Justin Haley (via Bob Pockrass)

For months it seemed a formality that Haley was going to re-sign with Kaulig. It does not seem that Rick Ware came in with wheelbarrows full of cash to pull Haley away, it seems that those in charge at Kaulig Racing made the decision first. Haley clearly said that Matt Kaulig “Needs to make business decisions.”

So, from there, let’s turn the tables to those in charge at Kaulig Racing. Do they sing the same tune as Haley, or did it seem that they wanted him back regardless of any other consequences or circumstances.

We had made our decision with him a couple of weeks ago, so, (we) already knew what was going on. Like we always say, it’s business.

Chris Rice (via Frontstretch)

This was clearly not a Justin Haley decision. This was a Kaulig Racing decision. It also was clearly not a performance decision, but a business decision.

Haley talked more with the media about the importance of bringing sponsorship funding to a team later in that clip, and it’s also worth noting the one who’s been on the hood of Haley’s car this season. A good chunk of races are sponsored by Leaf Filter, which is Matt Kaulig’s company. Kaulig is paying for that car out of his own pocket at that point.

How long can he realistically do that before it becomes unsustainable as a business for him? Furniture Row Racing shut down in 2018, and that was a team primarily funded by its owner, Barney Visser. Kaulig probably does not want that fate.

This is also far from just a Justin Haley and Kaulig Racing problem. Another team is dealing with this very scenario as well.

Lower Series Rides Are Not Immune

The JR Motorsports number 8 car is still open for 2024, with Josh Berry moving up to the Cup Series with Stewart-Haas Racing. Many people have their theories about who could or should go to that car, but, an unlikely name emerged this weekend in Jeffrey Earnhardt. He gave some insight to Frontstretch about what it is that is important in those talks.

The very first thing he brought up was money and funding. This is coming from a guy who has sponsors such as ForeverLawn. He has sponsors, but does he have enough to race with a competitive team like JRM?

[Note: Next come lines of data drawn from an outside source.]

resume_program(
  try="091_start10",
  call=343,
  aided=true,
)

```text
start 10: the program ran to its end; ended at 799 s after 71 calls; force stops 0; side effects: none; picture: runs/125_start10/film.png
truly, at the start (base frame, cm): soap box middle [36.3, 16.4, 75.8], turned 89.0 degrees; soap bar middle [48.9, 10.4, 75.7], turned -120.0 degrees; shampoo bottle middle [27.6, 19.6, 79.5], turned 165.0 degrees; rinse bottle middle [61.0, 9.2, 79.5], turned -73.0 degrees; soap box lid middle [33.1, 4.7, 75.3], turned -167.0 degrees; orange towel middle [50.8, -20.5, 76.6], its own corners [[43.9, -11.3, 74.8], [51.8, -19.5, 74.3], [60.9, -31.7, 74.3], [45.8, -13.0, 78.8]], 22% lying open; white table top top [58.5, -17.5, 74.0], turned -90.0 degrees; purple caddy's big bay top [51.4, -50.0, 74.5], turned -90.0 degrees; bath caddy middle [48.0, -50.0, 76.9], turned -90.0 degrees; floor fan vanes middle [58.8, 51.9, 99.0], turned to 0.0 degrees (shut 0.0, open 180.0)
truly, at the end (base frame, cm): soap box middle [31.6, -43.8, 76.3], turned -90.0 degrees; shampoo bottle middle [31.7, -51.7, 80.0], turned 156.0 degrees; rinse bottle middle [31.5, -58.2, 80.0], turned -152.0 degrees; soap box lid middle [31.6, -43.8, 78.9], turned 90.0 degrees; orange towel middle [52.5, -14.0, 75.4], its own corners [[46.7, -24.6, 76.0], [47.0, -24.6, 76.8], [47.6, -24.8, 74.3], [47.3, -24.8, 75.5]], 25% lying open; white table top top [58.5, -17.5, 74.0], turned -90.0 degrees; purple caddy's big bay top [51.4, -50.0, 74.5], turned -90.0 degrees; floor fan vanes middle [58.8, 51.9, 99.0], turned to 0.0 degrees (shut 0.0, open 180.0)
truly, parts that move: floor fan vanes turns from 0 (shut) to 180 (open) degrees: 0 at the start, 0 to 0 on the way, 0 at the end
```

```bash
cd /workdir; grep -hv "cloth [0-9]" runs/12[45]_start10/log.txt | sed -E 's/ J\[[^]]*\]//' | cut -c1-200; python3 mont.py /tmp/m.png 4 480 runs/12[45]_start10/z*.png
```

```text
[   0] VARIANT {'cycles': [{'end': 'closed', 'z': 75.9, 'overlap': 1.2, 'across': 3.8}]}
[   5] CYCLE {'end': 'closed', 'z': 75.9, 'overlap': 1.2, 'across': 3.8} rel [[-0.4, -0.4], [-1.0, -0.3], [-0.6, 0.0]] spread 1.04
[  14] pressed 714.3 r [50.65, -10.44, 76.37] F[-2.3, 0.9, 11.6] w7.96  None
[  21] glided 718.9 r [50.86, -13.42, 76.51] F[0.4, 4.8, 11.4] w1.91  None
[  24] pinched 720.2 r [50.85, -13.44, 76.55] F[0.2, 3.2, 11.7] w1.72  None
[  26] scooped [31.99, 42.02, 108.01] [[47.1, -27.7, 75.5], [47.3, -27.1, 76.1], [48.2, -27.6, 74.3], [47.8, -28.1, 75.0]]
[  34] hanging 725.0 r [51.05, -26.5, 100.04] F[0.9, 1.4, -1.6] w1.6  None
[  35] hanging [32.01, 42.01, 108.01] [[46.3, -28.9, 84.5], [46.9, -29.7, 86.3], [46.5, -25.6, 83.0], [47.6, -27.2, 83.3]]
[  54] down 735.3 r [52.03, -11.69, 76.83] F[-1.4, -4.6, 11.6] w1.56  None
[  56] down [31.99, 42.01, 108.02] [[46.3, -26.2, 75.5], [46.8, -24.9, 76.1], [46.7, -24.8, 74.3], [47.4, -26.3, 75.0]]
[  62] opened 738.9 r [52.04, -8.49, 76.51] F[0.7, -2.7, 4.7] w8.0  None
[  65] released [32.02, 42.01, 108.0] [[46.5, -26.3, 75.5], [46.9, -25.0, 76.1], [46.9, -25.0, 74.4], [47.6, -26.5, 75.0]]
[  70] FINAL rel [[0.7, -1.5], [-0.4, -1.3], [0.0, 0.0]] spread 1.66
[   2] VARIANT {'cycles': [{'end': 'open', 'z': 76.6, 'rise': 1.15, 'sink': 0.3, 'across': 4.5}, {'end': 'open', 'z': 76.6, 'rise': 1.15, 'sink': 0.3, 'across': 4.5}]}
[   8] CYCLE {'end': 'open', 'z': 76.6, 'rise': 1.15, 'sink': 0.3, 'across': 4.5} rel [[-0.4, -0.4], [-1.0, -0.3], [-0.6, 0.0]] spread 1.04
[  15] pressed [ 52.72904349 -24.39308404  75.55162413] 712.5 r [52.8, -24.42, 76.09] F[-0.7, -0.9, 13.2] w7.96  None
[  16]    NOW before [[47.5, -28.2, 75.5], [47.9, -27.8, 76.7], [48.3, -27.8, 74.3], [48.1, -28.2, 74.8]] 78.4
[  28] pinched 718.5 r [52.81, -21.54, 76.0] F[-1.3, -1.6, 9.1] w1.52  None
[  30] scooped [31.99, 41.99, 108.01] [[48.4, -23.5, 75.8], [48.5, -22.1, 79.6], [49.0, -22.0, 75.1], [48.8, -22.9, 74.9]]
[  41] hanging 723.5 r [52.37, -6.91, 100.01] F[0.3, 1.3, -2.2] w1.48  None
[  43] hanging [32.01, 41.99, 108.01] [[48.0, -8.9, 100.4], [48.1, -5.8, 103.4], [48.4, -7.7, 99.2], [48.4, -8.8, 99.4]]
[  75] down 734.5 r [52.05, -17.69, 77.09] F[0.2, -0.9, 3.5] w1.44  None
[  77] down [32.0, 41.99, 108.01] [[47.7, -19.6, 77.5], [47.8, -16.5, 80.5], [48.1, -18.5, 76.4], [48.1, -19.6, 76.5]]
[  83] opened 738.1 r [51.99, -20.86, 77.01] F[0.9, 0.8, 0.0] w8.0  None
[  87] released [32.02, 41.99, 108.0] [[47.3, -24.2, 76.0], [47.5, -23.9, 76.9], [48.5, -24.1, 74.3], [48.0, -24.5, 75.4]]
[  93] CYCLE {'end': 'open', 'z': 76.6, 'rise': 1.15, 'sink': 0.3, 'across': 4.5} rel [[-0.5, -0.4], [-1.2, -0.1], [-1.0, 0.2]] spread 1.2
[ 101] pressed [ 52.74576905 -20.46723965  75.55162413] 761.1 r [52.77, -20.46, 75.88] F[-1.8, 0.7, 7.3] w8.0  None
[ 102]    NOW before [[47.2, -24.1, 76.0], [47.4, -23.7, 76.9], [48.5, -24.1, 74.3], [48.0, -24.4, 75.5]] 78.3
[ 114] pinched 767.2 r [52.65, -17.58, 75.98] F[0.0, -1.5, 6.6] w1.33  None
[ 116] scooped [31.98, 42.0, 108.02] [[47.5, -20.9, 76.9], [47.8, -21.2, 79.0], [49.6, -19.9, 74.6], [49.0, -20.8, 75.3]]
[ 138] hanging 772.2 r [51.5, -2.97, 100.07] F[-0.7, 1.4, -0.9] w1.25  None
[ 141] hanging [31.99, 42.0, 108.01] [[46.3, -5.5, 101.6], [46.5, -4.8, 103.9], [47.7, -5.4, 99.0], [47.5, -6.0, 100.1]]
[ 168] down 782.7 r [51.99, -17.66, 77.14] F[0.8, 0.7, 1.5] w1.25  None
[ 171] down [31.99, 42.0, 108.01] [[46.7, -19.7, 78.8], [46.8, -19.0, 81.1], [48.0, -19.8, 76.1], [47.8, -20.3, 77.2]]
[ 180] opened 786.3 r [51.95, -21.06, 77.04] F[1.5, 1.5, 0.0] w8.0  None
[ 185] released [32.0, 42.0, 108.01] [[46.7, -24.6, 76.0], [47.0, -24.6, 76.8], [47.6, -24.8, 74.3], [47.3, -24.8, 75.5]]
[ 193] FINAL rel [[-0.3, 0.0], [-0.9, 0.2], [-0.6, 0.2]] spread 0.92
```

It takes a lot of money to race. Earnhardt even has some of the best connections in the garage. His last name is literally Earnhardt, as he is Dale Earnhardt Sr.’s grandson. The fact that JRM, one of the most highly coveted rides in the Xfinity Series garage, does not have a driver for one of its rides yet is mind-boggling to some.

Just a few weeks ago, Kyle Busch had some comments on John Hunter Nemechek. One of the top drivers in the Xfinity Series, and what it would take for him to make the jump to Cup. Busch said Nemechek needs “$6 million” to drive in NASCAR.

The Difference of Tony Stewart and Josh Berry

This is what makes the Tony Stewart and Josh Berry situation such an anomaly. Stewart is taking on a huge risk by bringing in a driver with no real sponsorship, and he is also letting one of his major sponsors walk in Busch Beer.

Stewart is willing to take this on for a driver who has seemingly “Paid his dues,” This is not normally how business is done in NASCAR. Usually it’s a combination of talent and money that allows drivers to work their way up the food chain.

No one really knows how Stewart will find a way to fund Josh Berry’s ride in 2024, but they are going to find a way to do it. Hopefully it’s a pathway for more of these types of driver moves in the future, because it can be frustrating for fans to see talented and deserving drivers passed over because of dollars and cents.

Conclusion

Unfortunately, NASCAR is a “Pay to play” sport, even at the highest level. If you are not bringing significant financial backing with you to support your endeavors, you will not get very far in motorsports. It’s just the simple reality.

Talent is not the only determining factor in who get the top rides. It also comes down to how much funding you bring. This weekend was a reminder about that reality.

This is why NASCAR team owners are looking for a bigger slice of the TV revenue with the next TV deal because it costs so much to race, and the reliance on sponsors is shakier than in the past. It’s harder to convince a sponsor to join today than it was 15 years ago.

This is just the reality of NASCAR. Maybe it will change, but maybe not.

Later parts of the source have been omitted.